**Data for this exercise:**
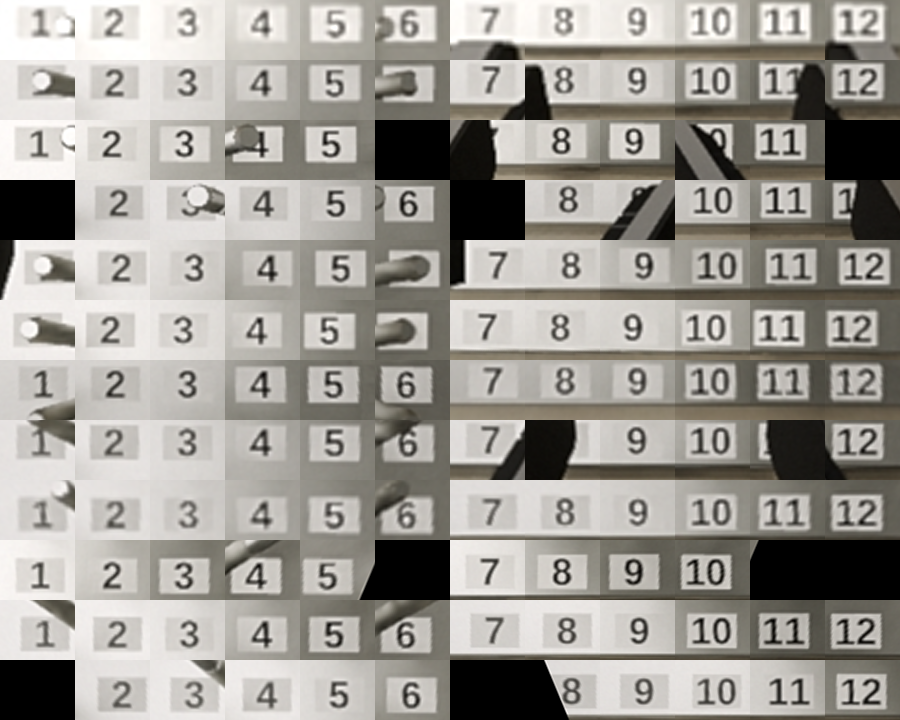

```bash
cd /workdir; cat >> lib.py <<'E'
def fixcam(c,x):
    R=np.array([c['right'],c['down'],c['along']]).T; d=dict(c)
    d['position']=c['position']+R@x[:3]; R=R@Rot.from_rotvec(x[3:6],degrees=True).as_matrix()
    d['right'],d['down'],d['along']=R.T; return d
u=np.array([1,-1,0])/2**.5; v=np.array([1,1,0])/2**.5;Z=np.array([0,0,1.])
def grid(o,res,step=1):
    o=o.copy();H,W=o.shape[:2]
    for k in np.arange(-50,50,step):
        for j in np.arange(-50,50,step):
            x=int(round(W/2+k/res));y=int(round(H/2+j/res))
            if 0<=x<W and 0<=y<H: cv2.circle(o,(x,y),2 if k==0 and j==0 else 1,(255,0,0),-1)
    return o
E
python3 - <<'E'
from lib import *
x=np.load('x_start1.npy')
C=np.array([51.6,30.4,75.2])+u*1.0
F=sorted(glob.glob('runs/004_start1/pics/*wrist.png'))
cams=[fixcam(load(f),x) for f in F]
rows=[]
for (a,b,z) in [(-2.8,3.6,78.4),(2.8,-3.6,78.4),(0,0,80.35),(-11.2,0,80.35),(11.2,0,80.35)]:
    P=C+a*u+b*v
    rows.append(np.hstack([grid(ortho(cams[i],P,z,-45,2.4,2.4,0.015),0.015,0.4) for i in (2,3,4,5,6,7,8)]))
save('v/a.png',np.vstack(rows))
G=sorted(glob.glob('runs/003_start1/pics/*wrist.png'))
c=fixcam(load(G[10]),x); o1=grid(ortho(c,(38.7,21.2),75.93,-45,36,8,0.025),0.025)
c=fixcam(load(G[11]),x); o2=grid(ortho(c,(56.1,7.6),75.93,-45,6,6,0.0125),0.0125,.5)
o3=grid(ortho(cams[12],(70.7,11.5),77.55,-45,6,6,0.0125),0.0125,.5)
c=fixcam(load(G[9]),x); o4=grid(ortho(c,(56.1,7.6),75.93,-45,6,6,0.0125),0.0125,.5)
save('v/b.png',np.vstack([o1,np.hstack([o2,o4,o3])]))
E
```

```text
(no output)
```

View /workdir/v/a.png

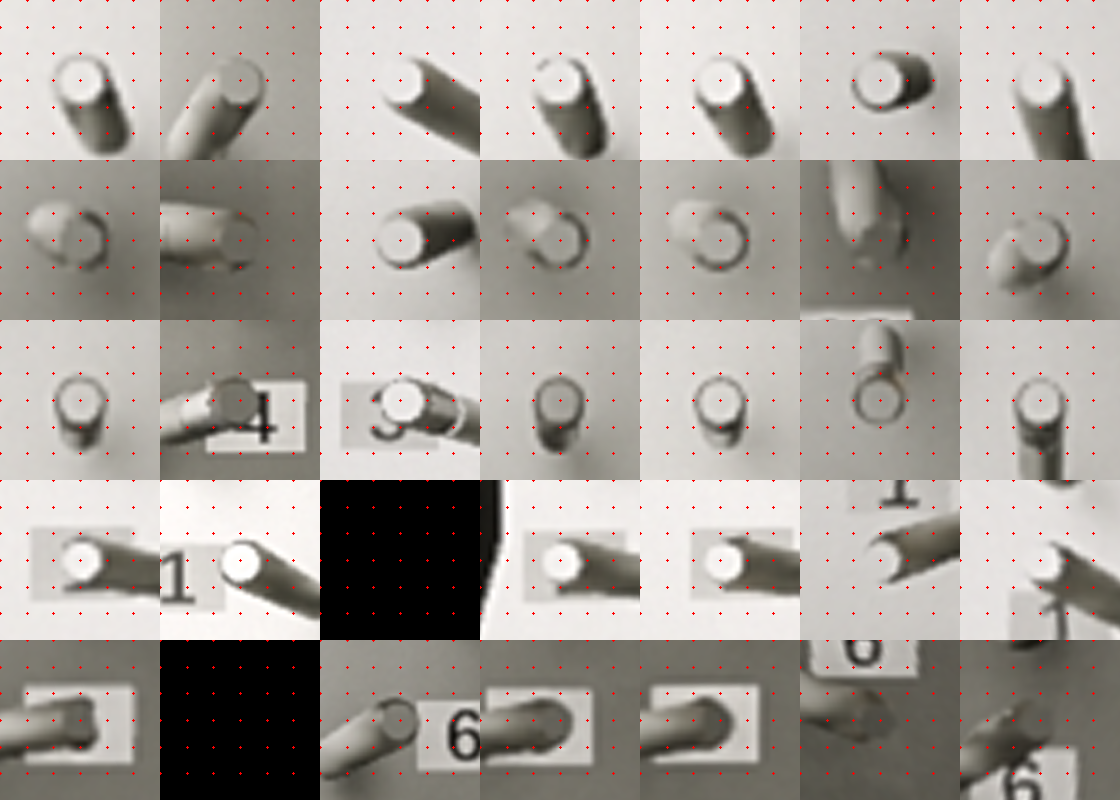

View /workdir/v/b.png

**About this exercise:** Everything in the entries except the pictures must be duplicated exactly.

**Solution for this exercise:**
```bash
cd /workdir; cat >> lib.py <<'E'
def fixcam(c,x):
    R=np.array([c['right'],c['down'],c['along']]).T; d=dict(c)
    d['position']=c['position']+R@x[:3]; R=R@Rot.from_rotvec(x[3:6],degrees=True).as_matrix()
    d['right'],d['down'],d['along']=R.T; return d
u=np.array([1,-1,0])/2**.5; v=np.array([1,1,0])/2**.5;Z=np.array([0,0,1.])
def grid(o,res,step=1):
    o=o.copy();H,W=o.shape[:2]
    for k in np.arange(-50,50,step):
        for j in np.arange(-50,50,step):
            x=int(round(W/2+k/res));y=int(round(H/2+j/res))
            if 0<=x<W and 0<=y<H: cv2.circle(o,(x,y),2 if k==0 and j==0 else 1,(255,0,0),-1)
    return o
E
python3 - <<'E'
from lib import *
x=np.load('x_start1.npy')
C=np.array([51.6,30.4,75.2])+u*1.0
F=sorted(glob.glob('runs/004_start1/pics/*wrist.png'))
cams=[fixcam(load(f),x) for f in F]
rows=[]
for (a,b,z) in [(-2.8,3.6,78.4),(2.8,-3.6,78.4),(0,0,80.35),(-11.2,0,80.35),(11.2,0,80.35)]:
    P=C+a*u+b*v
    rows.append(np.hstack([grid(ortho(cams[i],P,z,-45,2.4,2.4,0.015),0.015,0.4) for i in (2,3,4,5,6,7,8)]))
save('v/a.png',np.vstack(rows))
G=sorted(glob.glob('runs/003_start1/pics/*wrist.png'))
c=fixcam(load(G[10]),x); o1=grid(ortho(c,(38.7,21.2),75.93,-45,36,8,0.025),0.025)
c=fixcam(load(G[11]),x); o2=grid(ortho(c,(56.1,7.6),75.93,-45,6,6,0.0125),0.0125,.5)
o3=grid(ortho(cams[12],(70.7,11.5),77.55,-45,6,6,0.0125),0.0125,.5)
c=fixcam(load(G[9]),x); o4=grid(ortho(c,(56.1,7.6),75.93,-45,6,6,0.0125),0.0125,.5)
save('v/b.png',np.vstack([o1,np.hstack([o2,o4,o3])]))
E
```

```text
(no output)
```

View /workdir/v/a.png


View /workdir/v/b.png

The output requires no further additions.